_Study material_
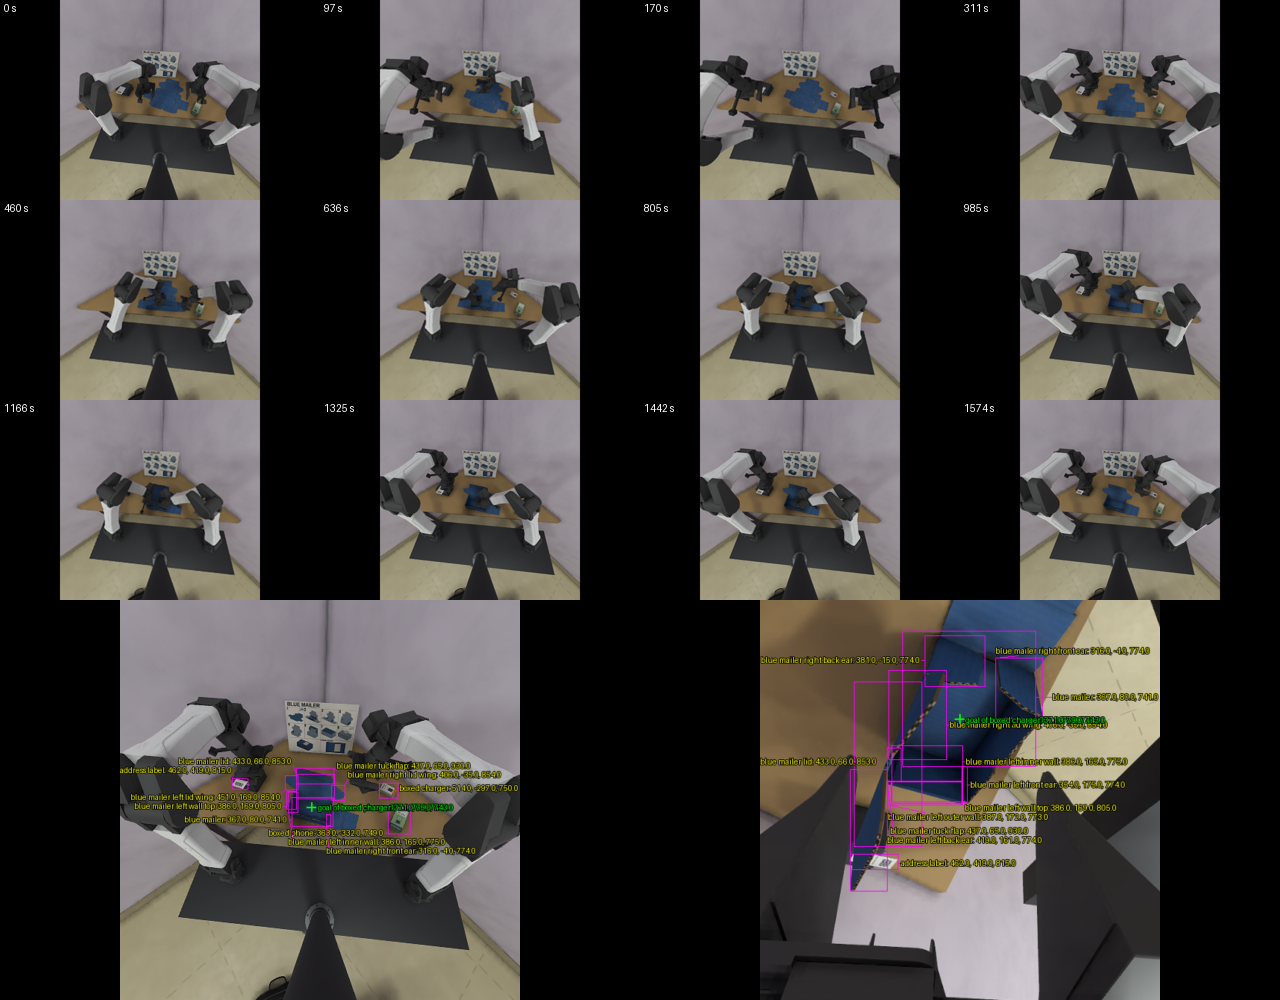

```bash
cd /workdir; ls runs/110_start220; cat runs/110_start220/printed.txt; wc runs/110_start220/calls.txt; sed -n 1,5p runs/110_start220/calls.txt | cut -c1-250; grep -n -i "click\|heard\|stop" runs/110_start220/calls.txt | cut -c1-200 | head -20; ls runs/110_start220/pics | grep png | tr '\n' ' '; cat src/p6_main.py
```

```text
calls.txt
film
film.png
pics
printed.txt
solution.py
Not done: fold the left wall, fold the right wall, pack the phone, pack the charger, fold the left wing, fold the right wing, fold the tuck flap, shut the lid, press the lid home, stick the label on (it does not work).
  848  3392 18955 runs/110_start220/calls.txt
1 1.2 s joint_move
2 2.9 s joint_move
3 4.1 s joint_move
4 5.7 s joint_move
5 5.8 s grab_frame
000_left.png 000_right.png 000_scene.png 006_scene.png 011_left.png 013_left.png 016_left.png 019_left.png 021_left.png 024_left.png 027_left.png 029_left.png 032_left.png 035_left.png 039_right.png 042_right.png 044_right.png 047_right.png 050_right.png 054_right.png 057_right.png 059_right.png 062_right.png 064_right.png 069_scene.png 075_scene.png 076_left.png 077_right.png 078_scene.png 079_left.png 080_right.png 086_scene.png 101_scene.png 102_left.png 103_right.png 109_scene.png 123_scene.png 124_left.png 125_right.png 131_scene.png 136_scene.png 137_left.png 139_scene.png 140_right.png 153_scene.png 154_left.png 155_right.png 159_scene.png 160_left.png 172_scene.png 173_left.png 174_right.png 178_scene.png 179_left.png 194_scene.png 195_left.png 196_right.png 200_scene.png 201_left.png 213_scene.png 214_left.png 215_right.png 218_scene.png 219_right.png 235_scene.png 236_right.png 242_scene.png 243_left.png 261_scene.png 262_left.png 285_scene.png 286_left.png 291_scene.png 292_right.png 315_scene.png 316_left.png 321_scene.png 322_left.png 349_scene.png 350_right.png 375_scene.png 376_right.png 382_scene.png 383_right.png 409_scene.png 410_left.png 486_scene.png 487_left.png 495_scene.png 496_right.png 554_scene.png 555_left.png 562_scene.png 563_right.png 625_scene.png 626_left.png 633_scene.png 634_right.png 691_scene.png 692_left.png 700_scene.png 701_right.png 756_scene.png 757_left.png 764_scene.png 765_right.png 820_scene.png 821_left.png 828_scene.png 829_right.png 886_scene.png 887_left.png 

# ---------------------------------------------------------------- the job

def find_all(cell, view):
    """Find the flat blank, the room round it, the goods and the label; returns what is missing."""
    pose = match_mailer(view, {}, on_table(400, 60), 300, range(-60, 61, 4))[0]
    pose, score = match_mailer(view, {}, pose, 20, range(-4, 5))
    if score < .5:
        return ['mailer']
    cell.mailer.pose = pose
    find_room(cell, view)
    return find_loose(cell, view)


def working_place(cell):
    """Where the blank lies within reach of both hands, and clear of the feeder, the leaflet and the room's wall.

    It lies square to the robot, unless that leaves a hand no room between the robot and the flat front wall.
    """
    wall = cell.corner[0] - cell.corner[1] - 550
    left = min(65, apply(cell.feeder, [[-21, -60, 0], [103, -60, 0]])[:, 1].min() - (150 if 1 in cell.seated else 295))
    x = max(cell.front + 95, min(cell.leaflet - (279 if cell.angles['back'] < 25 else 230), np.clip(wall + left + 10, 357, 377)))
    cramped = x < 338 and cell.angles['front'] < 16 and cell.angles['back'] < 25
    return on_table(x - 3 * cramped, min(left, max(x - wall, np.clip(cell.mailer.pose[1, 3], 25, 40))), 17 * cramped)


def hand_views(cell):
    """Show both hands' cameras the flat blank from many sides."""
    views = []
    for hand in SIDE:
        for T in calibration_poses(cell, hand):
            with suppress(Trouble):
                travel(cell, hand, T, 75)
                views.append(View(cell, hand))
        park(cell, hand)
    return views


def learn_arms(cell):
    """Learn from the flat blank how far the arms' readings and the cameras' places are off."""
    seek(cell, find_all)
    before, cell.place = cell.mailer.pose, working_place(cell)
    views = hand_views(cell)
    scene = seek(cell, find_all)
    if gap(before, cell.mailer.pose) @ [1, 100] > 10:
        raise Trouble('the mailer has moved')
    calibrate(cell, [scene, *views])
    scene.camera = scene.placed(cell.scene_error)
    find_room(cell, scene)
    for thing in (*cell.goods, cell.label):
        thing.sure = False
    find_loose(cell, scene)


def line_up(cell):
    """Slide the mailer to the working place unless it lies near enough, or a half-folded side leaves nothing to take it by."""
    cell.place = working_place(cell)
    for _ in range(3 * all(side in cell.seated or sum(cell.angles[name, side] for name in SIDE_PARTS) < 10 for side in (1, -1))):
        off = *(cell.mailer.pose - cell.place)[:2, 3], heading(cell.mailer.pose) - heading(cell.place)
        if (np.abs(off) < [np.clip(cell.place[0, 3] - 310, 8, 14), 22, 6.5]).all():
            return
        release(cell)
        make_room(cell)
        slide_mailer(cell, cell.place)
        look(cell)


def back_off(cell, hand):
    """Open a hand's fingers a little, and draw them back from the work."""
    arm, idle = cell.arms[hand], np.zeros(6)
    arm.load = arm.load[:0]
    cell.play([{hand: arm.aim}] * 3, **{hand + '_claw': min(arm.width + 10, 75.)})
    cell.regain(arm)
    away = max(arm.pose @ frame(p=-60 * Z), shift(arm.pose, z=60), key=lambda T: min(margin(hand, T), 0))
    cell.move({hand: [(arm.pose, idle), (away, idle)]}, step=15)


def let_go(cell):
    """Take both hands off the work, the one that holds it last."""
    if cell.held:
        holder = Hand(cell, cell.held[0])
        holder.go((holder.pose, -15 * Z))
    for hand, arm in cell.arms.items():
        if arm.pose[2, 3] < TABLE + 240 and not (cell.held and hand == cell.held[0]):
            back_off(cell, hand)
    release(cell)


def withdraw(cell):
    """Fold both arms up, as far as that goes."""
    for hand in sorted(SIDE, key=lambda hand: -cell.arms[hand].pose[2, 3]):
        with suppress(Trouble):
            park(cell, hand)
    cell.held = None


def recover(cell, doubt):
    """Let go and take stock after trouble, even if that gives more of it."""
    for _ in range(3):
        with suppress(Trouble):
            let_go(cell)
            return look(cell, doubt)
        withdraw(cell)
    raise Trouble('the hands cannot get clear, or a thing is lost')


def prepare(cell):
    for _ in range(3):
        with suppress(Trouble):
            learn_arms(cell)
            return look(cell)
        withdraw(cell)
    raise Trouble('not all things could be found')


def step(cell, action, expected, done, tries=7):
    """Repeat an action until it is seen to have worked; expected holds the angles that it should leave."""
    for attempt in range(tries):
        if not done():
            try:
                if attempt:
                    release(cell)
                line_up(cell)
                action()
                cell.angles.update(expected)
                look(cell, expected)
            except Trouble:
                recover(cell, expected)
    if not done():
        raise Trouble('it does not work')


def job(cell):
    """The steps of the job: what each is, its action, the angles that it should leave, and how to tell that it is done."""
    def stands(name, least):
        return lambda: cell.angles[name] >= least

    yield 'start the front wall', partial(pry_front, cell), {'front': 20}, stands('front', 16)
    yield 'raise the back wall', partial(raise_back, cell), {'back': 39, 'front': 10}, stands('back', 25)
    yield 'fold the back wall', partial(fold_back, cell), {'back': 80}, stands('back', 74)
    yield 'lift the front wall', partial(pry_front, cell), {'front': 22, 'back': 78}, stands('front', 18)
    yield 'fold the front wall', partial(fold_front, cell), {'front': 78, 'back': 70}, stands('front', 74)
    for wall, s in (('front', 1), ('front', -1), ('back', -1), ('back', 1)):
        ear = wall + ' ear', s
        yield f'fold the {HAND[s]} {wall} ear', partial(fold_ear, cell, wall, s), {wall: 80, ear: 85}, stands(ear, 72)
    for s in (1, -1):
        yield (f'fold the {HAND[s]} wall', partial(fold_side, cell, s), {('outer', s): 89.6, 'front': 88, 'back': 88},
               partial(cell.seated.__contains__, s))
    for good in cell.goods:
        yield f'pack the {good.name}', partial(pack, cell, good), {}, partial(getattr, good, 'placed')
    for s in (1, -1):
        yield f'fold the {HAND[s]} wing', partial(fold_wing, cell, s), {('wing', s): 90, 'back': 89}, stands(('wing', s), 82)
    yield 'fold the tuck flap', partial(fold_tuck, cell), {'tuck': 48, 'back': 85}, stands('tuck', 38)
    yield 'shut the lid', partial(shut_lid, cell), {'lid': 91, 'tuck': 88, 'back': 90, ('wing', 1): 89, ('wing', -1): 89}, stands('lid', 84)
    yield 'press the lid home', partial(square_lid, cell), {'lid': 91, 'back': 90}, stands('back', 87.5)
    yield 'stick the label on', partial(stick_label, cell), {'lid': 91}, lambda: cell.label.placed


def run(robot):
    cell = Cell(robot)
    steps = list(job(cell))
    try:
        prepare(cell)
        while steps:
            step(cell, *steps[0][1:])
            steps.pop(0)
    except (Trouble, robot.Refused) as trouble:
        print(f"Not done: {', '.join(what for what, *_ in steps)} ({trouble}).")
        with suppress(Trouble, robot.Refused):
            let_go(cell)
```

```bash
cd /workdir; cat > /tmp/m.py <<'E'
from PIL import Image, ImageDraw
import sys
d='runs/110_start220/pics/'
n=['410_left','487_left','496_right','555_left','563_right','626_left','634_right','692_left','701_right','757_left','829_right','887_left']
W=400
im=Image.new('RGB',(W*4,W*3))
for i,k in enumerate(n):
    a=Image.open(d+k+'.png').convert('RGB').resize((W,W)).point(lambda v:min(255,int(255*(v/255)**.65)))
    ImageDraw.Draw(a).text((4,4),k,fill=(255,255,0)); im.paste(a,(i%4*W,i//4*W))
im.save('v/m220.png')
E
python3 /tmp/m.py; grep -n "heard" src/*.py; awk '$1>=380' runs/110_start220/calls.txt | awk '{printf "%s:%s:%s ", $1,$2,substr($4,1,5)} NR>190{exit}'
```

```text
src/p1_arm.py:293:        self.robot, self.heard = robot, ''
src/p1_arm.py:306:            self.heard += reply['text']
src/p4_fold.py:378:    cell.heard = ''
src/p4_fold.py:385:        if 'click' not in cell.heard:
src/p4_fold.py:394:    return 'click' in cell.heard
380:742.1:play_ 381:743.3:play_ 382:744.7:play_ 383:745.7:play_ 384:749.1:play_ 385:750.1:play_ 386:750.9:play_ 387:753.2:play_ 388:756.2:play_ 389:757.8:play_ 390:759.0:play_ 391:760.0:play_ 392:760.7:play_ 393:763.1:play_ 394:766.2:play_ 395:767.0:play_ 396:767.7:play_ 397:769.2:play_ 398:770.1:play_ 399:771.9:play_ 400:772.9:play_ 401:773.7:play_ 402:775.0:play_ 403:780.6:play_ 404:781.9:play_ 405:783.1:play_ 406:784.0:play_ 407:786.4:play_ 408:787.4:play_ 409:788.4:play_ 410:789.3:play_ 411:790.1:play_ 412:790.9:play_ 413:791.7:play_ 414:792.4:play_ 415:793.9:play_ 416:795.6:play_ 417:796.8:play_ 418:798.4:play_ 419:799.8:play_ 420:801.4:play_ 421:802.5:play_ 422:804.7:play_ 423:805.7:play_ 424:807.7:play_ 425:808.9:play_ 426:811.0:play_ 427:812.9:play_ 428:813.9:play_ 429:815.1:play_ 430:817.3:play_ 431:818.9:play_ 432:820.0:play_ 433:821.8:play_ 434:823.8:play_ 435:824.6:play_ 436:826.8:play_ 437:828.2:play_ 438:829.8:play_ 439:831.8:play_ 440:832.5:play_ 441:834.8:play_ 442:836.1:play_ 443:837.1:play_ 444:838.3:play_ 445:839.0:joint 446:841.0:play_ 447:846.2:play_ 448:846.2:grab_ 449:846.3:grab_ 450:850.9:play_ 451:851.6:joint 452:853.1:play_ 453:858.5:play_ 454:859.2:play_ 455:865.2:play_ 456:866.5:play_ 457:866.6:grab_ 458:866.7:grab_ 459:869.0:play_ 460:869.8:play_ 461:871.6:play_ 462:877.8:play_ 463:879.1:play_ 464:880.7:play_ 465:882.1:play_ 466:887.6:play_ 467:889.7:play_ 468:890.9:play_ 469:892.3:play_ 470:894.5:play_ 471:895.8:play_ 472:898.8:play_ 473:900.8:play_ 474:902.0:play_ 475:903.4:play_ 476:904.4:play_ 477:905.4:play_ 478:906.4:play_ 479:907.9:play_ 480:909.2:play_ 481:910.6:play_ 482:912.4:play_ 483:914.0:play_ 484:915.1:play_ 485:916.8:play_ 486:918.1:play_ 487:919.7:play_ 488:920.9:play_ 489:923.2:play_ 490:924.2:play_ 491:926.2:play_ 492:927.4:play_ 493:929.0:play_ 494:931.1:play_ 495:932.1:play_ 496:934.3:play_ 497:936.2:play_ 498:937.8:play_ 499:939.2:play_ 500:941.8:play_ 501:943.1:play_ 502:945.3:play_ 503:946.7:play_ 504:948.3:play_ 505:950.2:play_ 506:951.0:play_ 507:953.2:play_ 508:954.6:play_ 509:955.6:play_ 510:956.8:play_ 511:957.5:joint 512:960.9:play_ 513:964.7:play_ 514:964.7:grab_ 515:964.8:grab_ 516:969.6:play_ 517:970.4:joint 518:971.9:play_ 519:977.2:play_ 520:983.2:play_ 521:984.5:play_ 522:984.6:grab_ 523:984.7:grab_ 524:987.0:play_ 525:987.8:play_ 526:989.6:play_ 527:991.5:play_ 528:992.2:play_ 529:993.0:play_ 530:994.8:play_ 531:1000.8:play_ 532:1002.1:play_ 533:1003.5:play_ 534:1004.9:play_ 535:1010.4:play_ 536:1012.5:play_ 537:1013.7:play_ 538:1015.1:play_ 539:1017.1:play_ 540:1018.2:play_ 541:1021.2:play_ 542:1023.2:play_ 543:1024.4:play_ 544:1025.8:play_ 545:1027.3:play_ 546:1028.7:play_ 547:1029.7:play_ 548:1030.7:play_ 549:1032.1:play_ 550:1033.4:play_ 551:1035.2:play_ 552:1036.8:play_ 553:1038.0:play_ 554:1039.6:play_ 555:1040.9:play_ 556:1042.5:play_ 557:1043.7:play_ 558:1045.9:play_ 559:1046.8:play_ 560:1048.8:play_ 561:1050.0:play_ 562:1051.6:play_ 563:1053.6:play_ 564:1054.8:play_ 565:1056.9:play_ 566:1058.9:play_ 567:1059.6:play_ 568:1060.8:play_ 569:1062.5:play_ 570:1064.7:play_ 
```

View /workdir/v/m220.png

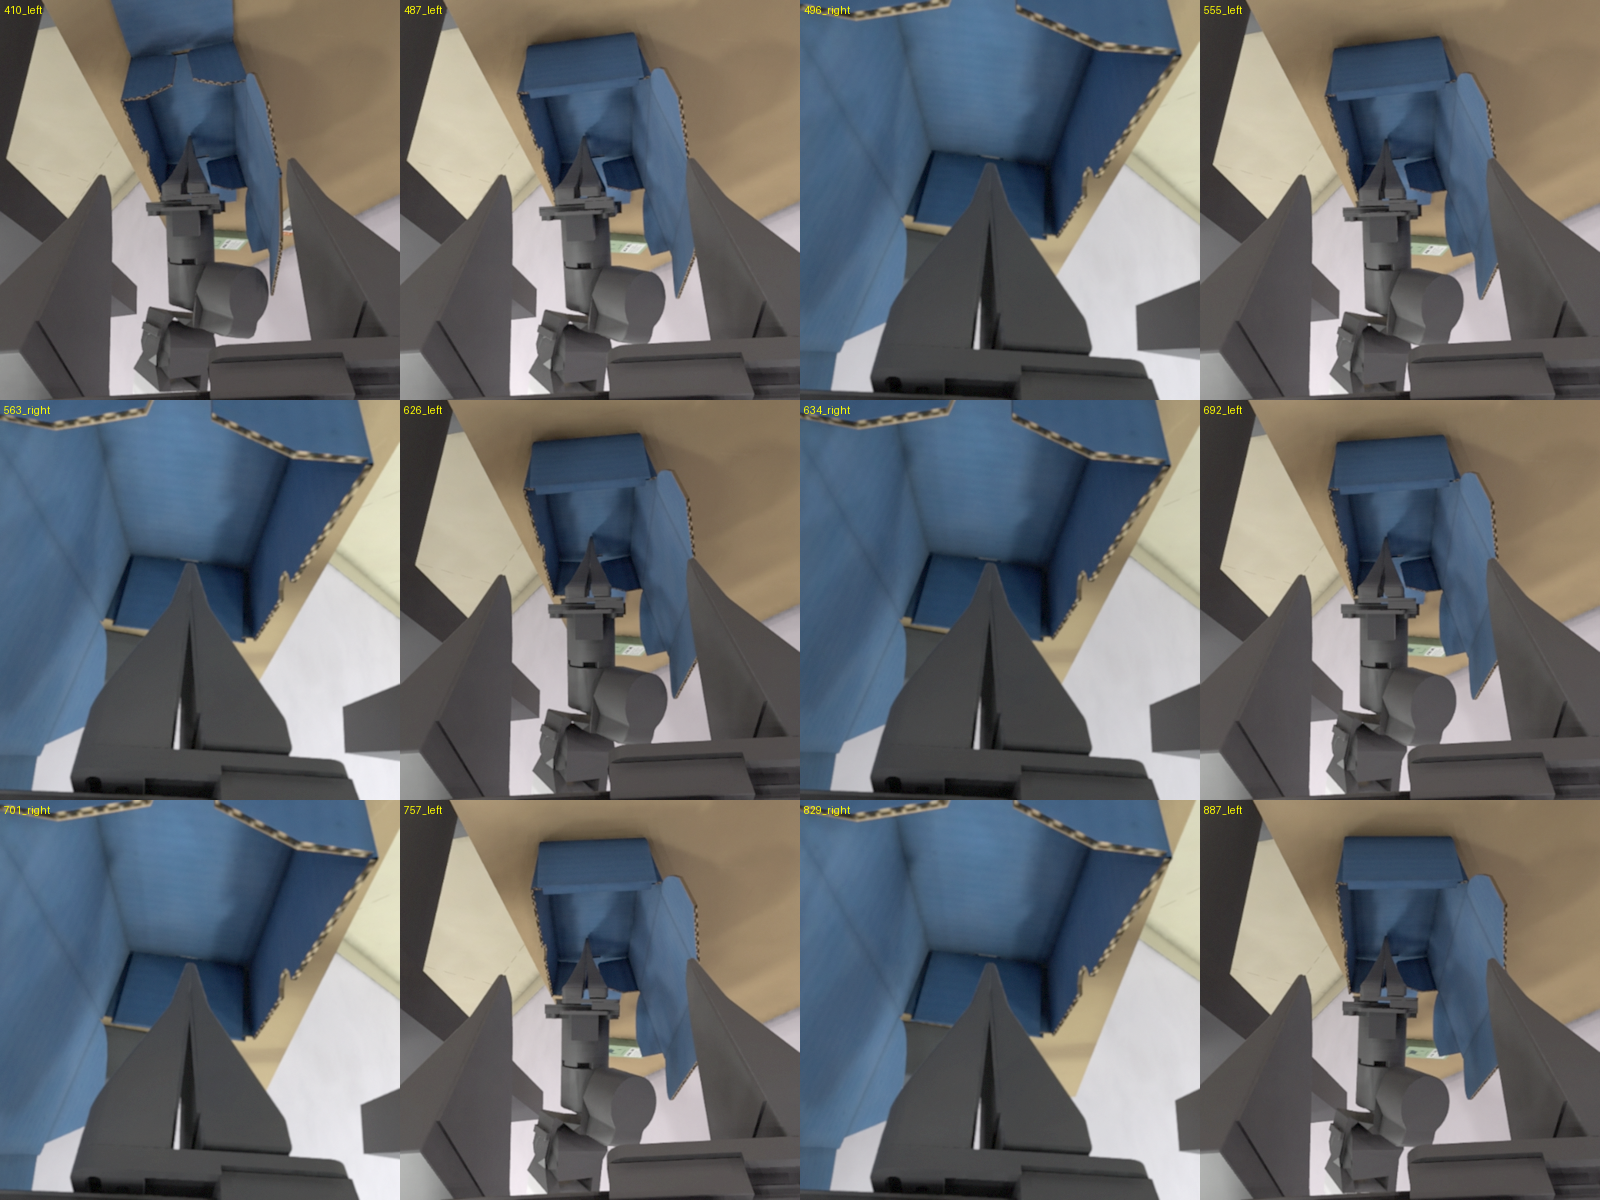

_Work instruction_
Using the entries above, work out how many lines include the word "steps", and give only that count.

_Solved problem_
6